L’iter del progetto si inserisce in un quadro politico desolante, dove operazioni estrattive vengono spesso vendute da interventi di riqualificazione e transizione ecologica. Non possiamo che domandarci perché, in una città come Torino – tra le più inquinate d’Italia – perfino un’amministrazione di centrosinistra, per la quale la giustizia ecologica e climatica è o dovrebbe essere una stella polare, sprechi così risorse e verde pubblico. In un contesto storico così critico, allora, la difesa del verde non rappresenta più una scelta solamente ambientale, ma una forma di resistenza, indispensabile per il futuro e per rivendicare maggiore democrazia locale.
Per questo, è doveroso riconoscere il lavoro del comitato “Verde, salviamo il Meisino”, che con impegno e sacrificio ha contribuito a rallentare i lavori, ponendo l’attenzione sull’assurdità di questo progetto. Tuttavia, le sole pratiche di disobbedienza civile non bastano: è necessario avviare un confronto serio per valutare la possibilità di trasferire la progettazione della cittadella dello sport in un’altra area più adatta, evitando così uno spreco insensato di denaro e risorse naturali.
La riduzione del progetto iniziale
Il 10 dicembre scorso sono stati annunciati alcuni ridimensionamenti rispetto al progetto iniziale, riconoscendo, seppur in minima parte, l’impegno politico profuso dal Comitato Salviamo il Meisino e, più in generale, dai comitati verdi attivi in città.
Secondo quanto riportato da vari quotidiani online, le modifiche al progetto iniziale riguarderebbero la riallocazione delle piste di pump track e skill bike in un campo da calcio inutilizzato sulla sponda destra del Po e l’eliminazione della passerella sopraelevata nell’area umida.
Per quanto queste modifiche possano apparire significative, in realtà evidenziano solo l’imbarazzo con cui l’intero progetto viene difeso dai suoi fautori.

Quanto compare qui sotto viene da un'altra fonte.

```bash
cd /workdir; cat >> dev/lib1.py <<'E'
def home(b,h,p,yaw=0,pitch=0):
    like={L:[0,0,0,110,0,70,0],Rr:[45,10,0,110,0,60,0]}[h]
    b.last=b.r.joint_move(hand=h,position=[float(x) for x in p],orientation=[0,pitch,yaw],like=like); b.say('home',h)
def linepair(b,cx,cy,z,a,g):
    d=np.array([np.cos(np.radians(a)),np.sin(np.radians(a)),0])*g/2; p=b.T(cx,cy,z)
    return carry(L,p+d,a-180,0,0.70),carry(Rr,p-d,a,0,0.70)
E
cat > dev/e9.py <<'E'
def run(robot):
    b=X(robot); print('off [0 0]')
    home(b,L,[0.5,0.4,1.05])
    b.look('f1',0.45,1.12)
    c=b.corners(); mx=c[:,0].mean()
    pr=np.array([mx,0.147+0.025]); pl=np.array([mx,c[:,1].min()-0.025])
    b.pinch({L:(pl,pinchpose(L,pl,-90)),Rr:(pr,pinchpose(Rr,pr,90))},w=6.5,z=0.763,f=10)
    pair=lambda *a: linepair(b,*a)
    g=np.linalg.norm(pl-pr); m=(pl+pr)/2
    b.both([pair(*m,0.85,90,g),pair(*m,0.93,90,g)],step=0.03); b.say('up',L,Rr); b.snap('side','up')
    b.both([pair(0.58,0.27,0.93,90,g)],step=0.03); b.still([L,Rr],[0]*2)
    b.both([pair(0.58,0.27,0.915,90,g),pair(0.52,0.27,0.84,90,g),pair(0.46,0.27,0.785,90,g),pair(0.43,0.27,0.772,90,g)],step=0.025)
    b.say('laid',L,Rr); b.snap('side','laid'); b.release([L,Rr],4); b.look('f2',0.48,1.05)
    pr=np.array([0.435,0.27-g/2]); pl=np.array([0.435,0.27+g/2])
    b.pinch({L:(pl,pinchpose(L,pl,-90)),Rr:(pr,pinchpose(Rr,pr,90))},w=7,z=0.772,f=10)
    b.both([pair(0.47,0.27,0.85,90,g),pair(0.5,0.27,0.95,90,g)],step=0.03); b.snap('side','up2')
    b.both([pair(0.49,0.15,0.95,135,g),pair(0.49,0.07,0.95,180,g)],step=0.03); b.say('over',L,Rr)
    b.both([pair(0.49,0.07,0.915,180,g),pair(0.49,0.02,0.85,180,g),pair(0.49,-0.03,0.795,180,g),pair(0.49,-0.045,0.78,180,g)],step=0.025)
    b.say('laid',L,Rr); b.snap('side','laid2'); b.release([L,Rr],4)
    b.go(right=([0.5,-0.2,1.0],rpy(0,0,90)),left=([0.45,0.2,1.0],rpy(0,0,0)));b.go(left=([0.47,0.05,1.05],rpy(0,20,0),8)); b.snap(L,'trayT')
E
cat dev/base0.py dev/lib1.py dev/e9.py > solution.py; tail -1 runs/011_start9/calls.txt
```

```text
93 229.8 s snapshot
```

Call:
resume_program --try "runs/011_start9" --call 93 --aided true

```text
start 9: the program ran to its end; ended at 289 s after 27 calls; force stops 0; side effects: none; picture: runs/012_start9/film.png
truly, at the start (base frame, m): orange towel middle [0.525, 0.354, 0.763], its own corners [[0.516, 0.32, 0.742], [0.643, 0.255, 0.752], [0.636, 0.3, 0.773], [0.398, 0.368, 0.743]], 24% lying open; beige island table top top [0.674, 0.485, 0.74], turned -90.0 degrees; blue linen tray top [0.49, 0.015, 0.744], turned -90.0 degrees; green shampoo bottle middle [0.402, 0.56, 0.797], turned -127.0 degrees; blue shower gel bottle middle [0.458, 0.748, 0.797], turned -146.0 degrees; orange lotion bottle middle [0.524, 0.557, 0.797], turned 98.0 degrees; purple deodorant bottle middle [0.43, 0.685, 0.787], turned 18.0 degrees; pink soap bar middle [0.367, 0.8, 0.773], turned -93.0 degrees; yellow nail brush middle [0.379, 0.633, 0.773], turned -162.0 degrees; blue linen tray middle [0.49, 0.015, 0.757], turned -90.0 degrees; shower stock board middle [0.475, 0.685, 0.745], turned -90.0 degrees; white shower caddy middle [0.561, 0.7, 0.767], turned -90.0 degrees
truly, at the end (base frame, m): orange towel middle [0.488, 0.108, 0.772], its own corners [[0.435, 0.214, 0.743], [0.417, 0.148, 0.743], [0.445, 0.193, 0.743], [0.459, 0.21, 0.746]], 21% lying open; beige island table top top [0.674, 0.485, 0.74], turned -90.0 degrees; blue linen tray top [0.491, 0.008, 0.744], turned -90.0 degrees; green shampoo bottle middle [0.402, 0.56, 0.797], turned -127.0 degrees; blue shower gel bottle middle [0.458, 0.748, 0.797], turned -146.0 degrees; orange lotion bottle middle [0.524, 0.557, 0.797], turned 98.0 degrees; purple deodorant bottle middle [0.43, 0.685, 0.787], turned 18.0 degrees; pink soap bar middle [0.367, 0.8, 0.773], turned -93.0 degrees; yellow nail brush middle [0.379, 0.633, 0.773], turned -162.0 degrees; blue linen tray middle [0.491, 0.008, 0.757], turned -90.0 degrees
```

Infatti, i tracciati delle piste di pump track e skill bike sono stati realizzati prima dell’annuncio della riduzione del progetto, e l’eliminazione della passerella sopraelevata nell’area umida non deve essere confusa con la passerella ciclopedonale (come erroneamente riportato da alcuni quotidiani).
Quest’ultima, infatti, rappresenta una voce di spesa considerevole all’interno dell’intero progetto.
Conclusioni
L’iniziale esigenza di un intervento non invasivo, pensato per migliorare la fruibilità collettiva di un’area naturalistica attraverso segnaletiche e accorgimenti paesaggistici, si è risolto invece in un progetto milionario finanziato con fondi PNRR. Lo scopo dichiarato è quello di rendere “green” e accessibile un parco naturale, ma il progetto rischia di compromettere l’equilibrio ecologico della zona. I documenti riportati dalla Consulta parlano in modo chiaro: sul Meisino sono state sollevate fin dall’inizio continue perplessità. Nonostante ciò, si è continuato a difendere un progetto che, se non fosse per la gravità della situazione, presenterebbe risvolti quasi comici. Rivendicare dati di riduzione di CO2 o PM10 senza alcun riferimento scientifico è un esempio lampante di come si tenti di mascherare uno spreco di risorse sotto il nome di transizione ecologica.